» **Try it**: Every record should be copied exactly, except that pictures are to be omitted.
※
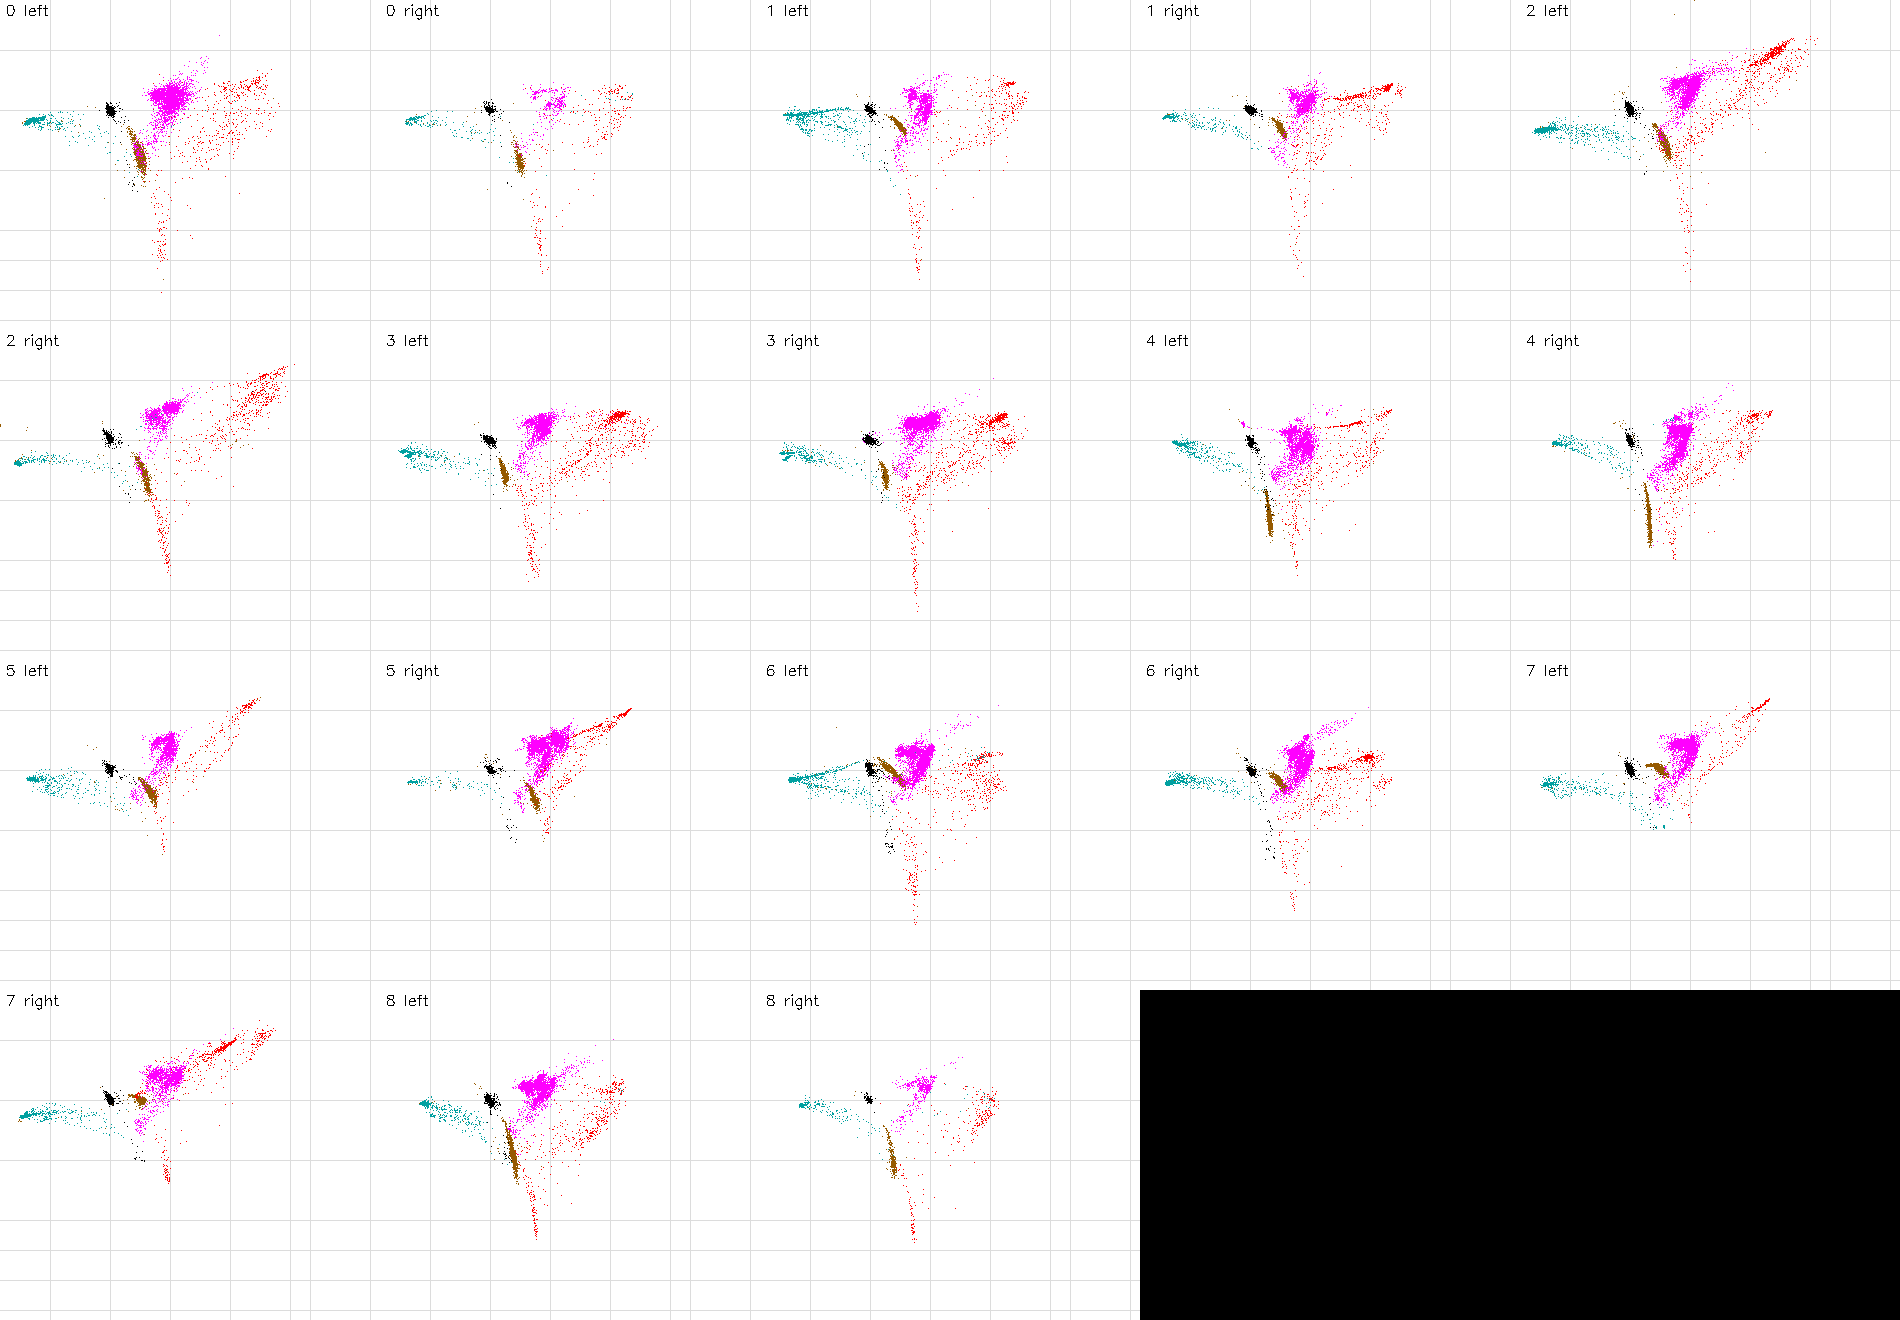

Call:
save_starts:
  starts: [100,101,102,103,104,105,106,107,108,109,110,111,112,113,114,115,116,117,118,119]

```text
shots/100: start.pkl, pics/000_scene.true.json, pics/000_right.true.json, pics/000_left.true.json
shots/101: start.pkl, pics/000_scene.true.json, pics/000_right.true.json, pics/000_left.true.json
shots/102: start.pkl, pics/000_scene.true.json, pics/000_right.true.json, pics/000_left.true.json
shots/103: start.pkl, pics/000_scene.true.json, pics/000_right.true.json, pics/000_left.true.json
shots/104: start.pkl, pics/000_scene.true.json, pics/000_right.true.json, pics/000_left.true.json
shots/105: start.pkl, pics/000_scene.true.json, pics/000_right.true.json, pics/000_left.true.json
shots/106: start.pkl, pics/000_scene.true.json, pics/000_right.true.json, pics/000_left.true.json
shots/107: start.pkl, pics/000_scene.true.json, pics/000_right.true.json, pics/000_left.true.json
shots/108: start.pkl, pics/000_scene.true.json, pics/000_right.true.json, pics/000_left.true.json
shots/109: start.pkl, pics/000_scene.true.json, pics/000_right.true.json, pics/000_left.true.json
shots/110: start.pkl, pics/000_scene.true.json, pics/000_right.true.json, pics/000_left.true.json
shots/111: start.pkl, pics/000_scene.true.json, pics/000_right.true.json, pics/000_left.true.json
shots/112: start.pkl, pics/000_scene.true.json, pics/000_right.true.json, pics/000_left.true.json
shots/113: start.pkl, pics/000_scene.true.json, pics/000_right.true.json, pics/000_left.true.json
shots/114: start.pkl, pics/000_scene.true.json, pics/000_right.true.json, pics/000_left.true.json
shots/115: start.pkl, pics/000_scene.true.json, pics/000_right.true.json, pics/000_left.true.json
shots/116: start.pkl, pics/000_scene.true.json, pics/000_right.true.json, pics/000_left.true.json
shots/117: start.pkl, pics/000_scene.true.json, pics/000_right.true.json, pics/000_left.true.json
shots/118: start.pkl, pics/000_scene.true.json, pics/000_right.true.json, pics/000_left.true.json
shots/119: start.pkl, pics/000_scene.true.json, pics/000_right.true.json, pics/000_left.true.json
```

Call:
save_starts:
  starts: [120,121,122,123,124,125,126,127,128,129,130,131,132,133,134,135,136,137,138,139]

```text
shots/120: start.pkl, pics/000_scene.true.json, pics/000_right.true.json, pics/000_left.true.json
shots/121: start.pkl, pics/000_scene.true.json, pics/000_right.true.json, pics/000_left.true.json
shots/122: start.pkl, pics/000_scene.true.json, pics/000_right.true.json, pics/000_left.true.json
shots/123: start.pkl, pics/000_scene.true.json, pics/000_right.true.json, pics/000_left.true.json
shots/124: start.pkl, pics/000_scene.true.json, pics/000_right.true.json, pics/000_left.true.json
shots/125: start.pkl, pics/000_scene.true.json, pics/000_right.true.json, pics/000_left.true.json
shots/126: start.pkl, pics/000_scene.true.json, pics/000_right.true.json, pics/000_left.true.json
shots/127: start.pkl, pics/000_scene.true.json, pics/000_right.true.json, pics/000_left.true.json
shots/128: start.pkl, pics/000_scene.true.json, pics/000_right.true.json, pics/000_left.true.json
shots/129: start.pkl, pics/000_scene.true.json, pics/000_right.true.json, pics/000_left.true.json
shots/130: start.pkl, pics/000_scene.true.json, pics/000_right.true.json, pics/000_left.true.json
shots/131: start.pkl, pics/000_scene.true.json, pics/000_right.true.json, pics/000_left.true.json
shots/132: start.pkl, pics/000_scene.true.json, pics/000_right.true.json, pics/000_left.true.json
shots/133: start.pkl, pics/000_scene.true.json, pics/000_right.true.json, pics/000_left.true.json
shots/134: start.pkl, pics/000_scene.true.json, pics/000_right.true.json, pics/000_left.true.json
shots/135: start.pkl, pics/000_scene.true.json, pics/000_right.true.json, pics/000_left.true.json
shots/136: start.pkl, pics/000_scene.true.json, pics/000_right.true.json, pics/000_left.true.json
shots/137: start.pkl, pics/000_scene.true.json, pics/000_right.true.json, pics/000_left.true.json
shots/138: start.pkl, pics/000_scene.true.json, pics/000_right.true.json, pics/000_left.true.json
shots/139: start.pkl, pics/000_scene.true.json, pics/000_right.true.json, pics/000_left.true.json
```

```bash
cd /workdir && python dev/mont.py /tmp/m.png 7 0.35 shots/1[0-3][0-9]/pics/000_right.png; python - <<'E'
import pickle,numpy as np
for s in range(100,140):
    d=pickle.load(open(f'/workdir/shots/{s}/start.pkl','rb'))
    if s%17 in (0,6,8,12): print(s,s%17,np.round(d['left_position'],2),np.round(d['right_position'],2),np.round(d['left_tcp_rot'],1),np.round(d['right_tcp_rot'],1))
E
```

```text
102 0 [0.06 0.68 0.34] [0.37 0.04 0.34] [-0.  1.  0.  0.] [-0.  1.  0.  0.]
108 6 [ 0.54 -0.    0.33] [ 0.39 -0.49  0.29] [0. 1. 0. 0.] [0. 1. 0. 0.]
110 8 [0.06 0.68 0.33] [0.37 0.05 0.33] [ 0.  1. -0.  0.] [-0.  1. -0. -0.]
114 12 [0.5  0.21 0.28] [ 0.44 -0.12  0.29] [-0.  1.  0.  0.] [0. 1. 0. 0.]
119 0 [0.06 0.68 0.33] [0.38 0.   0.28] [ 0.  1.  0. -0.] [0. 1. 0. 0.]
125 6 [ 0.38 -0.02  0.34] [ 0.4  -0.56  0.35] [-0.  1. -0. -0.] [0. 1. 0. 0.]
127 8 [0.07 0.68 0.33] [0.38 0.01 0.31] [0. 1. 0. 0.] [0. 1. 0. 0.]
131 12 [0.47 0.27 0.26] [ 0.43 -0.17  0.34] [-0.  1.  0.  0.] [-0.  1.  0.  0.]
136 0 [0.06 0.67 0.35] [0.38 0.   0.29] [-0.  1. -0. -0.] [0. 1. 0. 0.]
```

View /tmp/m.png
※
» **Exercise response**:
Call:
save_starts:
  starts: [100,101,102,103,104,105,106,107,108,109,110,111,112,113,114,115,116,117,118,119]

```text
shots/100: start.pkl, pics/000_scene.true.json, pics/000_right.true.json, pics/000_left.true.json
shots/101: start.pkl, pics/000_scene.true.json, pics/000_right.true.json, pics/000_left.true.json
shots/102: start.pkl, pics/000_scene.true.json, pics/000_right.true.json, pics/000_left.true.json
shots/103: start.pkl, pics/000_scene.true.json, pics/000_right.true.json, pics/000_left.true.json
shots/104: start.pkl, pics/000_scene.true.json, pics/000_right.true.json, pics/000_left.true.json
shots/105: start.pkl, pics/000_scene.true.json, pics/000_right.true.json, pics/000_left.true.json
shots/106: start.pkl, pics/000_scene.true.json, pics/000_right.true.json, pics/000_left.true.json
shots/107: start.pkl, pics/000_scene.true.json, pics/000_right.true.json, pics/000_left.true.json
shots/108: start.pkl, pics/000_scene.true.json, pics/000_right.true.json, pics/000_left.true.json
shots/109: start.pkl, pics/000_scene.true.json, pics/000_right.true.json, pics/000_left.true.json
shots/110: start.pkl, pics/000_scene.true.json, pics/000_right.true.json, pics/000_left.true.json
shots/111: start.pkl, pics/000_scene.true.json, pics/000_right.true.json, pics/000_left.true.json
shots/112: start.pkl, pics/000_scene.true.json, pics/000_right.true.json, pics/000_left.true.json
shots/113: start.pkl, pics/000_scene.true.json, pics/000_right.true.json, pics/000_left.true.json
shots/114: start.pkl, pics/000_scene.true.json, pics/000_right.true.json, pics/000_left.true.json
shots/115: start.pkl, pics/000_scene.true.json, pics/000_right.true.json, pics/000_left.true.json
shots/116: start.pkl, pics/000_scene.true.json, pics/000_right.true.json, pics/000_left.true.json
shots/117: start.pkl, pics/000_scene.true.json, pics/000_right.true.json, pics/000_left.true.json
shots/118: start.pkl, pics/000_scene.true.json, pics/000_right.true.json, pics/000_left.true.json
shots/119: start.pkl, pics/000_scene.true.json, pics/000_right.true.json, pics/000_left.true.json
```

Call:
save_starts:
  starts: [120,121,122,123,124,125,126,127,128,129,130,131,132,133,134,135,136,137,138,139]

```text
shots/120: start.pkl, pics/000_scene.true.json, pics/000_right.true.json, pics/000_left.true.json
shots/121: start.pkl, pics/000_scene.true.json, pics/000_right.true.json, pics/000_left.true.json
shots/122: start.pkl, pics/000_scene.true.json, pics/000_right.true.json, pics/000_left.true.json
shots/123: start.pkl, pics/000_scene.true.json, pics/000_right.true.json, pics/000_left.true.json
shots/124: start.pkl, pics/000_scene.true.json, pics/000_right.true.json, pics/000_left.true.json
shots/125: start.pkl, pics/000_scene.true.json, pics/000_right.true.json, pics/000_left.true.json
shots/126: start.pkl, pics/000_scene.true.json, pics/000_right.true.json, pics/000_left.true.json
shots/127: start.pkl, pics/000_scene.true.json, pics/000_right.true.json, pics/000_left.true.json
shots/128: start.pkl, pics/000_scene.true.json, pics/000_right.true.json, pics/000_left.true.json
shots/129: start.pkl, pics/000_scene.true.json, pics/000_right.true.json, pics/000_left.true.json
shots/130: start.pkl, pics/000_scene.true.json, pics/000_right.true.json, pics/000_left.true.json
shots/131: start.pkl, pics/000_scene.true.json, pics/000_right.true.json, pics/000_left.true.json
shots/132: start.pkl, pics/000_scene.true.json, pics/000_right.true.json, pics/000_left.true.json
shots/133: start.pkl, pics/000_scene.true.json, pics/000_right.true.json, pics/000_left.true.json
shots/134: start.pkl, pics/000_scene.true.json, pics/000_right.true.json, pics/000_left.true.json
shots/135: start.pkl, pics/000_scene.true.json, pics/000_right.true.json, pics/000_left.true.json
shots/136: start.pkl, pics/000_scene.true.json, pics/000_right.true.json, pics/000_left.true.json
shots/137: start.pkl, pics/000_scene.true.json, pics/000_right.true.json, pics/000_left.true.json
shots/138: start.pkl, pics/000_scene.true.json, pics/000_right.true.json, pics/000_left.true.json
shots/139: start.pkl, pics/000_scene.true.json, pics/000_right.true.json, pics/000_left.true.json
```

```bash
cd /workdir && python dev/mont.py /tmp/m.png 7 0.35 shots/1[0-3][0-9]/pics/000_right.png; python - <<'E'
import pickle,numpy as np
for s in range(100,140):
    d=pickle.load(open(f'/workdir/shots/{s}/start.pkl','rb'))
    if s%17 in (0,6,8,12): print(s,s%17,np.round(d['left_position'],2),np.round(d['right_position'],2),np.round(d['left_tcp_rot'],1),np.round(d['right_tcp_rot'],1))
E
```

```text
102 0 [0.06 0.68 0.34] [0.37 0.04 0.34] [-0.  1.  0.  0.] [-0.  1.  0.  0.]
108 6 [ 0.54 -0.    0.33] [ 0.39 -0.49  0.29] [0. 1. 0. 0.] [0. 1. 0. 0.]
110 8 [0.06 0.68 0.33] [0.37 0.05 0.33] [ 0.  1. -0.  0.] [-0.  1. -0. -0.]
114 12 [0.5  0.21 0.28] [ 0.44 -0.12  0.29] [-0.  1.  0.  0.] [0. 1. 0. 0.]
119 0 [0.06 0.68 0.33] [0.38 0.   0.28] [ 0.  1.  0. -0.] [0. 1. 0. 0.]
125 6 [ 0.38 -0.02  0.34] [ 0.4  -0.56  0.35] [-0.  1. -0. -0.] [0. 1. 0. 0.]
127 8 [0.07 0.68 0.33] [0.38 0.01 0.31] [0. 1. 0. 0.] [0. 1. 0. 0.]
131 12 [0.47 0.27 0.26] [ 0.43 -0.17  0.34] [-0.  1.  0.  0.] [-0.  1.  0.  0.]
136 0 [0.06 0.67 0.35] [0.38 0.   0.29] [-0.  1. -0. -0.] [0. 1. 0. 0.]
```

View /tmp/m.png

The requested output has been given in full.